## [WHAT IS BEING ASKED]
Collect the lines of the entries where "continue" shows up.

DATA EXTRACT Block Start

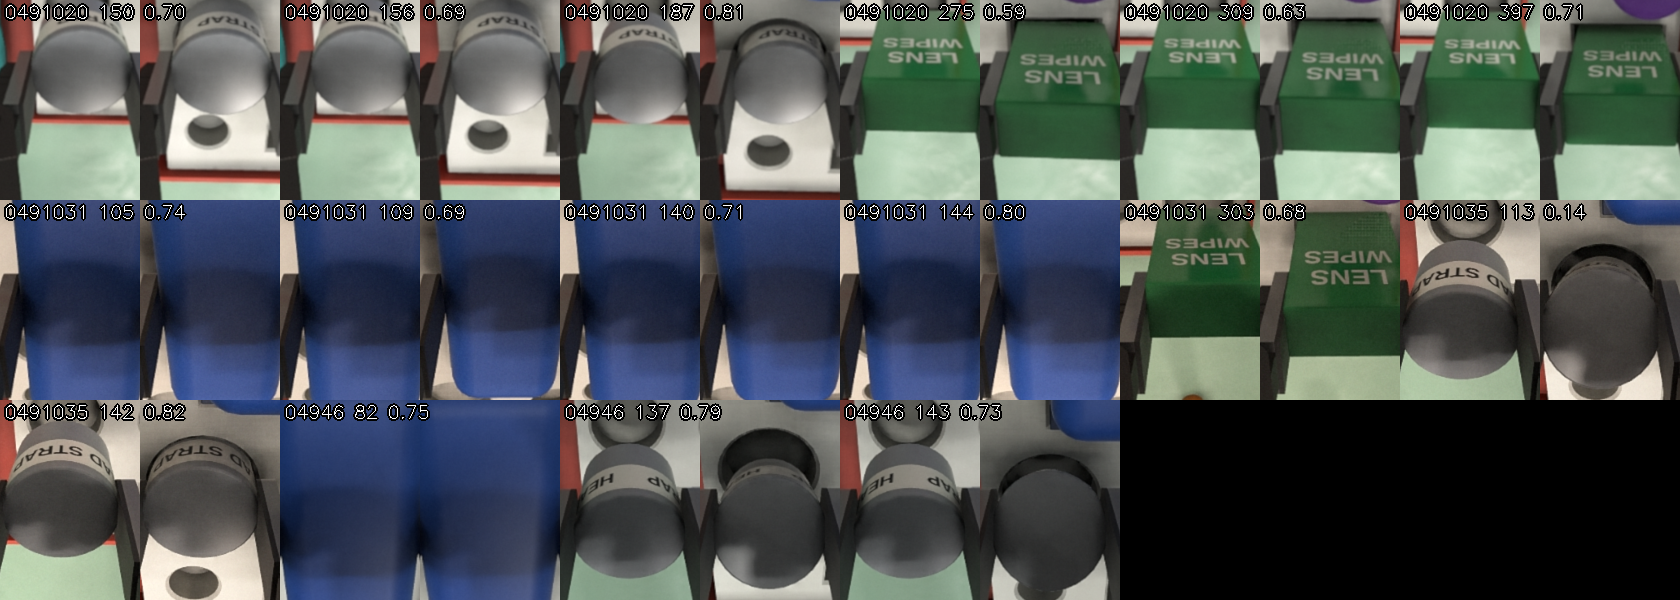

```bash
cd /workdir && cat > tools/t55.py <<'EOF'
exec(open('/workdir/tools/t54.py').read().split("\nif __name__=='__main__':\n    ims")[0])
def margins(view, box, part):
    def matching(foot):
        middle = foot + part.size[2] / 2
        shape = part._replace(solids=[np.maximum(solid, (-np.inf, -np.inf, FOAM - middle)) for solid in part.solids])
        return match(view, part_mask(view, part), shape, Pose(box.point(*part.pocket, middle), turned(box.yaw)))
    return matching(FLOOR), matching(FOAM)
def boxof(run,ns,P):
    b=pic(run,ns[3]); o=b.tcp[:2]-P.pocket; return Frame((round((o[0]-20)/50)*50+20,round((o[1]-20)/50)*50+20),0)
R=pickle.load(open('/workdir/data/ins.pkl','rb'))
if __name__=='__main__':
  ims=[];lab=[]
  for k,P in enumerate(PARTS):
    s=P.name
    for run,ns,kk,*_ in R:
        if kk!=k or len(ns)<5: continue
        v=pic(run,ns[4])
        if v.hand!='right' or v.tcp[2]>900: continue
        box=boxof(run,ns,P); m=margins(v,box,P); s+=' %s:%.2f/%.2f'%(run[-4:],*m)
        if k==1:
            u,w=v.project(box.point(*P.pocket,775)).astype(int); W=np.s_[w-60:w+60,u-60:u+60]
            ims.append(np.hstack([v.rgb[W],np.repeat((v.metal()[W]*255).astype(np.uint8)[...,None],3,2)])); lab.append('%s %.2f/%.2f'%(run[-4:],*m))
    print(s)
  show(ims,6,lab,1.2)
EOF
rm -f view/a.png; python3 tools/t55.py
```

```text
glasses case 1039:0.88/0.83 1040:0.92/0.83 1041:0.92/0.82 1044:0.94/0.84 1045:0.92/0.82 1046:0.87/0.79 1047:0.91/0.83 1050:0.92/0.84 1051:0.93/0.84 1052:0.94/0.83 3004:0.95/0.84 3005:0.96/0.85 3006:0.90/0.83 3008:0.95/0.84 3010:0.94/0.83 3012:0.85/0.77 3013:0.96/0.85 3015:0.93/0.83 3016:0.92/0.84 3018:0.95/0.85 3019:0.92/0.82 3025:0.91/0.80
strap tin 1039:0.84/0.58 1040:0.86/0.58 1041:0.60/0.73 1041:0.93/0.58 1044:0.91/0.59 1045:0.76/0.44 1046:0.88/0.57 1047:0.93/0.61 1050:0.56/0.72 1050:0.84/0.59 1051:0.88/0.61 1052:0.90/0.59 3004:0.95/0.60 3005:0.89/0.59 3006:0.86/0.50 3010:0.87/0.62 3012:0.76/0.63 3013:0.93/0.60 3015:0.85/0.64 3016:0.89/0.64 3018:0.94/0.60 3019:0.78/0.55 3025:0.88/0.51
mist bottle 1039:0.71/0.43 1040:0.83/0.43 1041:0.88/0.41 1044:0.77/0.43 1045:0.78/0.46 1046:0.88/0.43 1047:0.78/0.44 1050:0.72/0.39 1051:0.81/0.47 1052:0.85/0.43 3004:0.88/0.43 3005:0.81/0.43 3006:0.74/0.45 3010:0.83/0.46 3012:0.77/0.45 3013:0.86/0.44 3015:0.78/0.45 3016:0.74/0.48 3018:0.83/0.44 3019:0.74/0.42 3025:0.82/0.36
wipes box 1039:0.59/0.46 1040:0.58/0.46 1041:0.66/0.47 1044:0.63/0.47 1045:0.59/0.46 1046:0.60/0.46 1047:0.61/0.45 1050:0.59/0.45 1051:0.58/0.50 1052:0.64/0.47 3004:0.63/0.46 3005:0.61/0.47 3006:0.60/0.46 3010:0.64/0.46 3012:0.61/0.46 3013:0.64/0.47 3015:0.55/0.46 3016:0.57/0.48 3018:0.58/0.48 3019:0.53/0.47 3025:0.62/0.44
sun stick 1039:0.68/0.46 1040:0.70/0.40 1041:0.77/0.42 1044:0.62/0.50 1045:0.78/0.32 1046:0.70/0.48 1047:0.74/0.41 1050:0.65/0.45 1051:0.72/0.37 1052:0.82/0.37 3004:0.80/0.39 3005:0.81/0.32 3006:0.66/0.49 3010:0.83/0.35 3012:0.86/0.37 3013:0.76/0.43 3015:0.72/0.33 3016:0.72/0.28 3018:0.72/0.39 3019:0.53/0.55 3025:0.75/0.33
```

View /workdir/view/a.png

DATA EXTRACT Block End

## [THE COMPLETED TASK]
        if kk!=k or len(ns)<5: continue
        if v.hand!='right' or v.tcp[2]>900: continue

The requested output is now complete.